The historic show was presented by food and music magazine Roads & Kingdoms. The magazine’s co-founder/publisher Nathan Thornburgh said staging the substantial showcase was a no-brainer.
"There are things you do because they make sense for your company and things you do because you just love to do it and it's something you really care about,” Thornburgh told Billboard magazine in explaining why he worked so tirelessly months in advance to ensure the historic showcase took place.
It was no easy task. Against a backdrop of some remaining tension between the two countries, there were multiple moving parts in launching the show -- the biggest hurdle being money to finance musicians’ trips. SXAméricas Latin music coordinator Alicia Zertuche told Billboard a few big-name underwriters emerged.
"One of the things we do here is piece together the puzzle of how we can make showcases come to fruition and produce them for the event," she says. "It was so challenging to get these guys here that if I wasn't super committed and didn't have a very long relationship with Cuban music I wouldn't have done it."
Thornburgh’s participation was fueled from a deeply personal motivation. The former writer for Time magazine “...spent a life-changing summer in Cuba in 1999 playing saxophone with some of the island's musicians while soaking in Cuban history and cuisine, which he says pushed him toward his journalism career and formed the genesis of a lifelong devotion to the sounds of Cuba,” Billboard writes.
With time running out to bring the musicians to Austin from Cuba some 1,.400 miles away, Zertuche's team reached out to Thornburgh with a last-ditch effort: Asking Bourdain to foot the “not-insignificant cost of flights for the 16 musicians.”
SXSW acts aren’t paid, and organizers rely on the kindness of strangers and not-so-strangers in helping pay for musicians’ travel costs and making sure they’re well-fed once they arrive.

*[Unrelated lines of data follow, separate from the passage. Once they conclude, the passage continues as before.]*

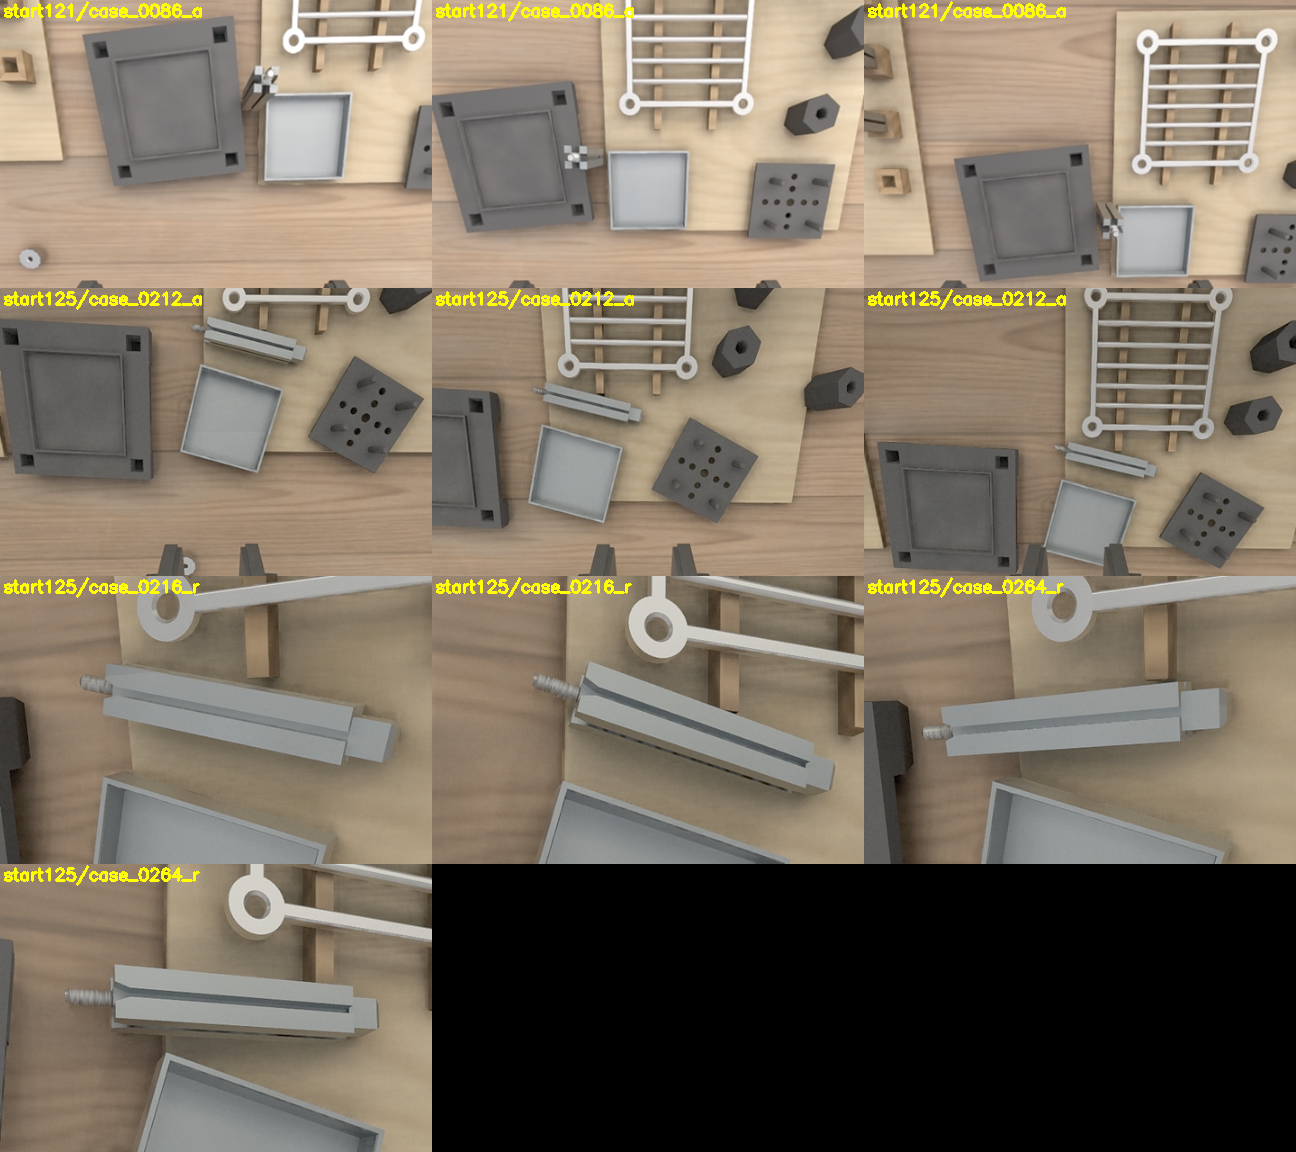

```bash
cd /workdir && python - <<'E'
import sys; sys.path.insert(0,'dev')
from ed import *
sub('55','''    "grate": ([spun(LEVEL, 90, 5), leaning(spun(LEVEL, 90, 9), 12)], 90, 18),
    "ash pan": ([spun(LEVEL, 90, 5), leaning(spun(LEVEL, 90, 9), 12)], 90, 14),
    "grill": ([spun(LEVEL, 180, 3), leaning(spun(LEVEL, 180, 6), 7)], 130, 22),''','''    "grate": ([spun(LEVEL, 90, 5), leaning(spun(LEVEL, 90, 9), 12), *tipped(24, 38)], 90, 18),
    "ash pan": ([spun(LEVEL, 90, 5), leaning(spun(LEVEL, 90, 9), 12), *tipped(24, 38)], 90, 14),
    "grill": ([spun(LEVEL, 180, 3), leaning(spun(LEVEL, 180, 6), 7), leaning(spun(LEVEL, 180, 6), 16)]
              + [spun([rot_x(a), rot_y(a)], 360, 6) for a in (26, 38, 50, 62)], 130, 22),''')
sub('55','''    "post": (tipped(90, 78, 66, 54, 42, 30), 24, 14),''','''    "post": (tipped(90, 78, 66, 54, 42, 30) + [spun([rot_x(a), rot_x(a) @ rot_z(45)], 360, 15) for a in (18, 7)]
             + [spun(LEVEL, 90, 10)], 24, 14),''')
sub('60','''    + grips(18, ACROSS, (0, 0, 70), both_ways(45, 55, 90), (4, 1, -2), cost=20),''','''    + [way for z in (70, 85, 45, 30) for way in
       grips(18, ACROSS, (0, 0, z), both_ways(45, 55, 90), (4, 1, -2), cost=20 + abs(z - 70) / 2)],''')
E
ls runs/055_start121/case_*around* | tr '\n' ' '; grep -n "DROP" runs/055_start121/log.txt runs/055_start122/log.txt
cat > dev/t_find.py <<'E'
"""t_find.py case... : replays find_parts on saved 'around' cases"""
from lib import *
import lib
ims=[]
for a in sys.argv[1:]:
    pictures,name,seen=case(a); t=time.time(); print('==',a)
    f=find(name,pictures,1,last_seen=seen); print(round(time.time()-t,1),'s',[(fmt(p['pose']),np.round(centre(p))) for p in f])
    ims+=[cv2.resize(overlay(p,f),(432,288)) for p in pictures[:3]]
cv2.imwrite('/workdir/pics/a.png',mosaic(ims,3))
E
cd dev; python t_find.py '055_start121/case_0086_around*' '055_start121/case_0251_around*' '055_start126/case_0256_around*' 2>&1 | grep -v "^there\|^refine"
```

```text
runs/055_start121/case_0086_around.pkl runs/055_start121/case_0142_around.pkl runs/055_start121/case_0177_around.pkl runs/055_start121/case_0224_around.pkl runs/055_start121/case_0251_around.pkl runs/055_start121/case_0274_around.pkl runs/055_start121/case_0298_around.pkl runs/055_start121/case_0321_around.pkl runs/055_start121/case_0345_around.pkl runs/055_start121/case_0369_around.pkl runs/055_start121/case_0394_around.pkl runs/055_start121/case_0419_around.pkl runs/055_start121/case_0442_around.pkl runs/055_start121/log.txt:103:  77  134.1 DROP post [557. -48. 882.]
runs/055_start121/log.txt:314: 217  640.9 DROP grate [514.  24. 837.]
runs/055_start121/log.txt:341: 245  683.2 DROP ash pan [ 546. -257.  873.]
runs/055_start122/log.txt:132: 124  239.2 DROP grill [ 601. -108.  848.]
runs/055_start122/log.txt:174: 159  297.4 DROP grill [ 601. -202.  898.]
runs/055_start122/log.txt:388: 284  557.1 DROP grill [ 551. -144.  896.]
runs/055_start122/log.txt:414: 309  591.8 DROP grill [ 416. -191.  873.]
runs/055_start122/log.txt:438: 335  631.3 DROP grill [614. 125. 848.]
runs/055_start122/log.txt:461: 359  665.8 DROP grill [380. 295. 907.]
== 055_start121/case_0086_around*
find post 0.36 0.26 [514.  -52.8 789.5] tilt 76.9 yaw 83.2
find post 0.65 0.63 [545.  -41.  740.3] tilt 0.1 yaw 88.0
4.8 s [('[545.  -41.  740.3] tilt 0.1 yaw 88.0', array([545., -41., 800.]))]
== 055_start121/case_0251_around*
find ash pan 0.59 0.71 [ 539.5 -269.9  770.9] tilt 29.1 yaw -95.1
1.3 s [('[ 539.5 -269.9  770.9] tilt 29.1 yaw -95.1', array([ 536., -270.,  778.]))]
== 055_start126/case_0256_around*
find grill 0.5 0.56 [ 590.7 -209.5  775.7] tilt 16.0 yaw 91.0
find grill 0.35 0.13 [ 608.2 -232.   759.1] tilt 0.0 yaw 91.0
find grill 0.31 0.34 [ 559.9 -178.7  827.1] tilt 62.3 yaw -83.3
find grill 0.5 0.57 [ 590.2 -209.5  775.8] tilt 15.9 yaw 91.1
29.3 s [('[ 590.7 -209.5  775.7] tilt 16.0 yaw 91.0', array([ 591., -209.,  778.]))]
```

Bourdain once unflinchingly yet fondly featured Cuba in his popular “Parts Unknown” program aired on CNN, which made it something of a foregone conclusion he’d agree to foot the travel costs. Himself a SXSW panelist this year, Bourdain financed the trip without hesitation.
"Cuba has always been an important source for powerful, compelling and influential music -- so, strictly for selfish reasons they have something we enjoy," Bourdain told Billboard about his enthusiasm in getting involved with the project.
But his decision to open his wallet also was informed by ramifications extending beyond music on a global stage: "But also geopolitically,” he added. “A window has opened, a door, hopefully forever -- and the artistic and cultural exchanges that are happening now are important. They hold out the possibility of raising up people who deserve better. Cubans have been shut off from the world for so long -- it's exciting to see the conversation get wider and louder."
Thanks to Bourdain’s largesse, the actions have yielded substantial dividends for the Cuban musicians -- and by extension, Austin. On March 21, NPR devoted an entire segment to Arocena, another one of the Cuban performers who made the the trip to SXSW.
"She's like a mix of Aretha Franklin and Celia Cruz in the same breath," NPR Music’s Felix Contreras, host of the he podcast Alt.Latino, said. "She is working a part of the music scene that is far from the pop world but very artistically complex and compelling.”
Just 24 years old, Arocena is already well known in her native Cuba, having performed in bands and choirs publicly for a decade.
“And she's got this wonderful warmth and personality that comes across, even on record. But live, everybody in the place fell in love with her."
Not everybody’s happy about the president’s extending a hand of friendship to Cuba. Yet in Austin, the SXSW Cuban showcase proved a belated Valentine to the Caribbean country.
And with music’s charming attributes said to have the power to tame the savage breast, it ultimately might be melodies that melt icy relations evermore.